Obwohl es viele öffentliche Diskussionen über digitale Bildungsformen für Schulkinder gab, richteten sich Online- und Videokurse hauptsächlich an städtische oder gebildete Eliten, deren Kinder auf Privatschulen gingen.

Online- und Videokurse richteten sich hauptsächlich an städtische oder gebildete Eliten. (Illustration von C. R. Sasikumar)

In Indien begannen die Schulschließungen nach der Ausbreitung der Pandemie bereits im März 2020. Im Laufe der Monate nahmen die Bedenken zu: Würde das Lernniveau sinken, bestehende Ungleichheiten vertiefen? Der im September 2020 erstellte Annual Status of Education Report (ASER 2020 Welle 1) konzentrierte sich auf eine landesweit repräsentative Stichprobe von Landkindern und deren Zugang zu Lernangeboten in der Zeit, als die Schulen noch geschlossen waren.
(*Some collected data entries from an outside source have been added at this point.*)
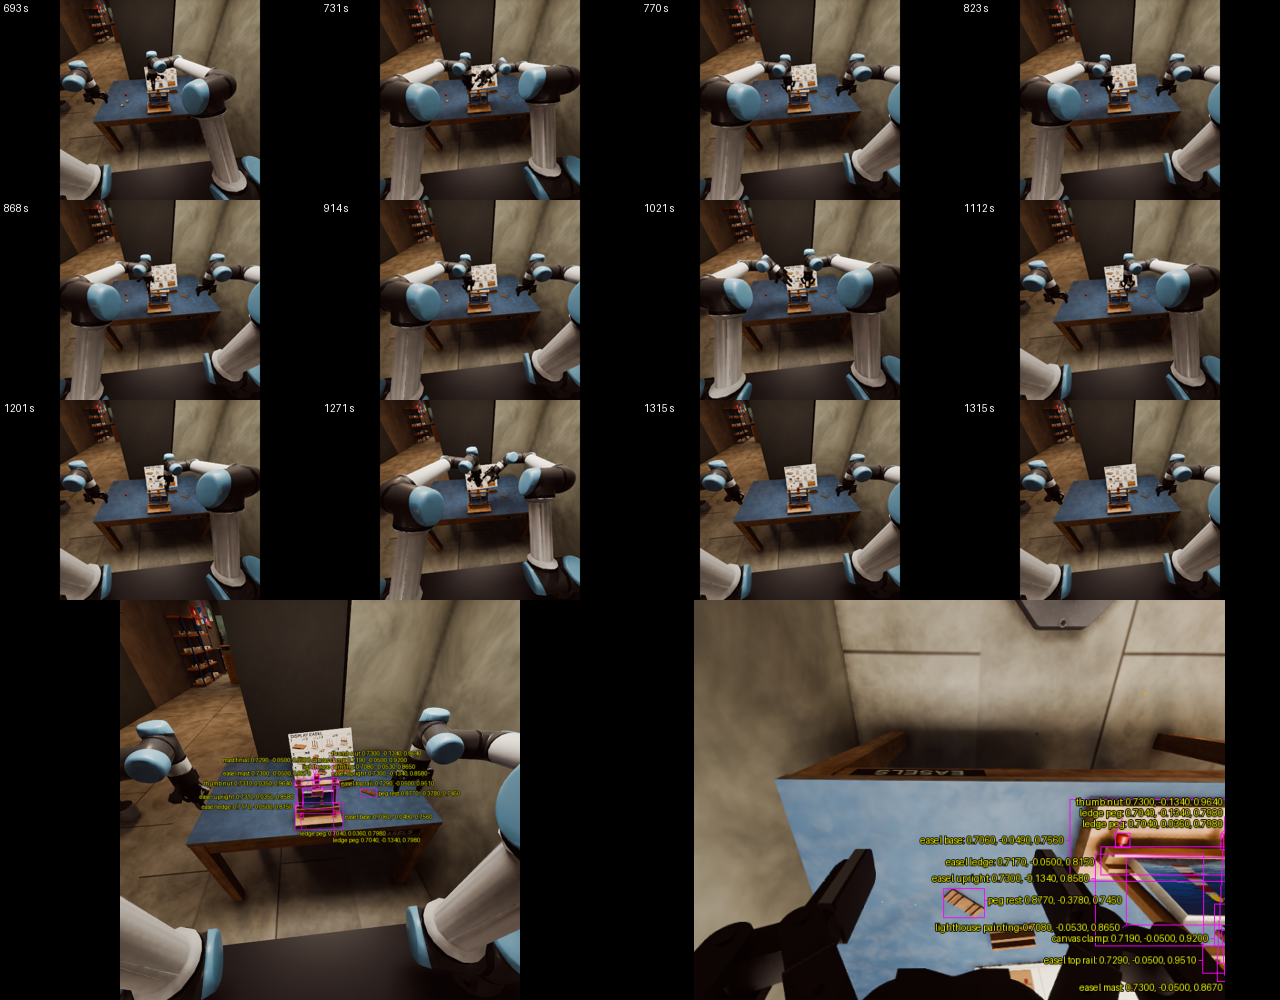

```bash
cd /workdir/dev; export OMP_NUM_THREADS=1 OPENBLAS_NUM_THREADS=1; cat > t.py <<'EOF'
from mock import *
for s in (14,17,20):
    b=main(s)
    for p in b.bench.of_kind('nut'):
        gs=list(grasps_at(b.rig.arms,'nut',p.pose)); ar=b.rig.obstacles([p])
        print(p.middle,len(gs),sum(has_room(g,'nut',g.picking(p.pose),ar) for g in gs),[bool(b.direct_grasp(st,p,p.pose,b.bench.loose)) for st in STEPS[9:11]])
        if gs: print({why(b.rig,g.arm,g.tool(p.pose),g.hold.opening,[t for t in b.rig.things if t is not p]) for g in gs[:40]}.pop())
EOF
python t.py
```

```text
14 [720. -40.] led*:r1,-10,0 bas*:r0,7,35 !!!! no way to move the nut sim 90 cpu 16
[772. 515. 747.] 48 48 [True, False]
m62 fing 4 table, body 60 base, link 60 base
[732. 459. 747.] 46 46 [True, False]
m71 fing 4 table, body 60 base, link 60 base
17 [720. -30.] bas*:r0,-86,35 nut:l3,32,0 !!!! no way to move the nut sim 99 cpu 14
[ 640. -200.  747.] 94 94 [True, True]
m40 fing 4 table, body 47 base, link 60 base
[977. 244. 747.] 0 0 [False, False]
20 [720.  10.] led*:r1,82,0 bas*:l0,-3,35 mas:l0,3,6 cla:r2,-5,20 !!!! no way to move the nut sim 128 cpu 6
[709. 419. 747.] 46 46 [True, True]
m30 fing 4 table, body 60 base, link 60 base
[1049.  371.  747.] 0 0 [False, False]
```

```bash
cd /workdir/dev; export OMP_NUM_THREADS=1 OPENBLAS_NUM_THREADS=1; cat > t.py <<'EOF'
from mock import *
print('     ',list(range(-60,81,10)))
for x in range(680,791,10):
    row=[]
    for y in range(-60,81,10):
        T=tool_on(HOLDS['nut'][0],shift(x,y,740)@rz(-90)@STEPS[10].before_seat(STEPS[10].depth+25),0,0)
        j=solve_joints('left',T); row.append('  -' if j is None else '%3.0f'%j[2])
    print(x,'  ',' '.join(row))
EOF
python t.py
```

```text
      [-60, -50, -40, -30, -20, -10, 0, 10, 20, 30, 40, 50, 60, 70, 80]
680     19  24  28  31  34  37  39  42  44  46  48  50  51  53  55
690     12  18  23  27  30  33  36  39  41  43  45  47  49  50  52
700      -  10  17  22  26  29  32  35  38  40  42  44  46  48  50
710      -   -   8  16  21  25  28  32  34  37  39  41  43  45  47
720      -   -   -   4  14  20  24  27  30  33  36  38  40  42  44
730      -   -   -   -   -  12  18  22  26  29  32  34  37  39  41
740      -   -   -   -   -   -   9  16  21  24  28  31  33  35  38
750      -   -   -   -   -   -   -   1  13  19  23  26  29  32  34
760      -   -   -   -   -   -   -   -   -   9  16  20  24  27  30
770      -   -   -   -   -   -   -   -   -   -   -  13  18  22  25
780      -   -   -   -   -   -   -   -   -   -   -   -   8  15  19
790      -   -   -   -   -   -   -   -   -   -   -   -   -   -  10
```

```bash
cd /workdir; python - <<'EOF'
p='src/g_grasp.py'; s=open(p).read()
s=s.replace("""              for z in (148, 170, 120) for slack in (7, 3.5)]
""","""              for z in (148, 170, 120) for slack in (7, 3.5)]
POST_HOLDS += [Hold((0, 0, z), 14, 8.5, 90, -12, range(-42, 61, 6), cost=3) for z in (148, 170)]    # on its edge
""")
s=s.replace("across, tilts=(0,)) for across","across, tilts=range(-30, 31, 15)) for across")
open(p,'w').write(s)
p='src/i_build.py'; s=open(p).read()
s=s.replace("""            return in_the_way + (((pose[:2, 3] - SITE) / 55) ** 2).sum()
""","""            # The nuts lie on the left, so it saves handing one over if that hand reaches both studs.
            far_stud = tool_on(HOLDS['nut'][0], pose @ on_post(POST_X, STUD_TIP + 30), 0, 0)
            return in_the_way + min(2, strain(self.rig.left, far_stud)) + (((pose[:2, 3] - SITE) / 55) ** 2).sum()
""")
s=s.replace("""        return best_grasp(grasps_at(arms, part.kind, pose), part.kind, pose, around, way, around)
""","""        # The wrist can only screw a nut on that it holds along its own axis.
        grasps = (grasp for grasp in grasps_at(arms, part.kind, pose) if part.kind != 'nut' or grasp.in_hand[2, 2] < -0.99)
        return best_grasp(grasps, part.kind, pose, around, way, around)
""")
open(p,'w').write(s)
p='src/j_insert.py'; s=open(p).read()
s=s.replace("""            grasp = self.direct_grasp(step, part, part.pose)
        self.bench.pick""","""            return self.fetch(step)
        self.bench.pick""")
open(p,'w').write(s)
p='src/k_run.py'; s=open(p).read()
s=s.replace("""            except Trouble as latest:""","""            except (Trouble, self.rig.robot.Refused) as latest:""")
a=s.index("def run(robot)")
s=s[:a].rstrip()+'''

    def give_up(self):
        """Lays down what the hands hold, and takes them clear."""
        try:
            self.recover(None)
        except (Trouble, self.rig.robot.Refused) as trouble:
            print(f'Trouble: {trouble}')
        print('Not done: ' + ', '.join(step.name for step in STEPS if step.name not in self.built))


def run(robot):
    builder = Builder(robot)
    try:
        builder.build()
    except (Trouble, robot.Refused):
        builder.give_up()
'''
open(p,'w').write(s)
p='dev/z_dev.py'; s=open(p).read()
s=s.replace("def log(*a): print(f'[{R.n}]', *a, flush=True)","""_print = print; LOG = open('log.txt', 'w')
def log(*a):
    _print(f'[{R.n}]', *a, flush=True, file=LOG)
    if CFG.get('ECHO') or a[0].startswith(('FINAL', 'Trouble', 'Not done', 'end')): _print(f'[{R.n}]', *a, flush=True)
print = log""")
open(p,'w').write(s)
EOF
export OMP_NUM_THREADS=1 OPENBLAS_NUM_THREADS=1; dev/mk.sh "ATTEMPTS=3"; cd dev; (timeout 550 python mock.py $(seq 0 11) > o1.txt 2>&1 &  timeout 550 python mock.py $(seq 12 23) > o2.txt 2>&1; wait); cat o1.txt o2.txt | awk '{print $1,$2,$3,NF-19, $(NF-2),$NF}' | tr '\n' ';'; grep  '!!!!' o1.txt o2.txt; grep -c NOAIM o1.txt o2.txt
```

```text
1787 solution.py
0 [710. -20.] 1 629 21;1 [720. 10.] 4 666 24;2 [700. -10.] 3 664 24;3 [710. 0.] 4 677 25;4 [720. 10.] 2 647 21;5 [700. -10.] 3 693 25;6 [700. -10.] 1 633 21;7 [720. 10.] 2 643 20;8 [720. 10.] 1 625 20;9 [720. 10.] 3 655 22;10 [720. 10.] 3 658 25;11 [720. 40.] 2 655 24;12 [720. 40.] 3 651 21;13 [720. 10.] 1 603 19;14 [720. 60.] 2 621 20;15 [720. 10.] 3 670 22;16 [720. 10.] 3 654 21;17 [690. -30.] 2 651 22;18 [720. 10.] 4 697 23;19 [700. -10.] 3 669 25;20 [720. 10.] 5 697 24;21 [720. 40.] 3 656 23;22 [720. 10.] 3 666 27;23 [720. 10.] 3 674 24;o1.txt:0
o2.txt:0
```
Sowohl die Regierungen der Bundesstaaten als auch Privatschulen versuchten auf vielfältige Weise, Lernmaterialien bereitzustellen. Es war jedoch nicht viel darüber bekannt, ob Kinder dieses Material erhielten und wie sie damit umgingen. Für die Zukunft ist es wichtig zu verstehen, was funktioniert hat und für wen. Und zu verstehen, ob dieser Wechsel zum Fernunterricht die digitale Kluft vergrößern und Fragen der Chancengleichheit beim Lernen akzentuieren wird.

Es ist allgemein bekannt, dass Kinder aus wirtschaftlich schwächeren Verhältnissen schlechtere Lernergebnisse aufweisen. Beispielsweise haben Kinder aus ärmeren Haushalten tendenziell weniger gebildete Eltern, die keine Lernunterstützung leisten können, wie es in reicheren Haushalten der Fall ist. Eltern unterstützen das Lernen ihrer Kinder auf vielfältige Weise – helfen bei den Hausaufgaben, schicken Kinder zu Nachhilfelehrern oder Privatschulen und verbringen mehr Zeit mit Kindern. Alle diese Inputs tragen zur Gesamtentwicklung des Kindes bei. Fernlernen eröffnet einen weiteren Kanal, der den Lernnachteil relativ ärmerer Kinder vergrößert. Diese Kinder haben möglicherweise keinen Zugang zu Geräten wie Computern, Tablets, Smartphones usw., die für das Fernlernen benötigt werden, und können daher möglicherweise nicht auf die während der Pandemie gebotenen Möglichkeiten zugreifen.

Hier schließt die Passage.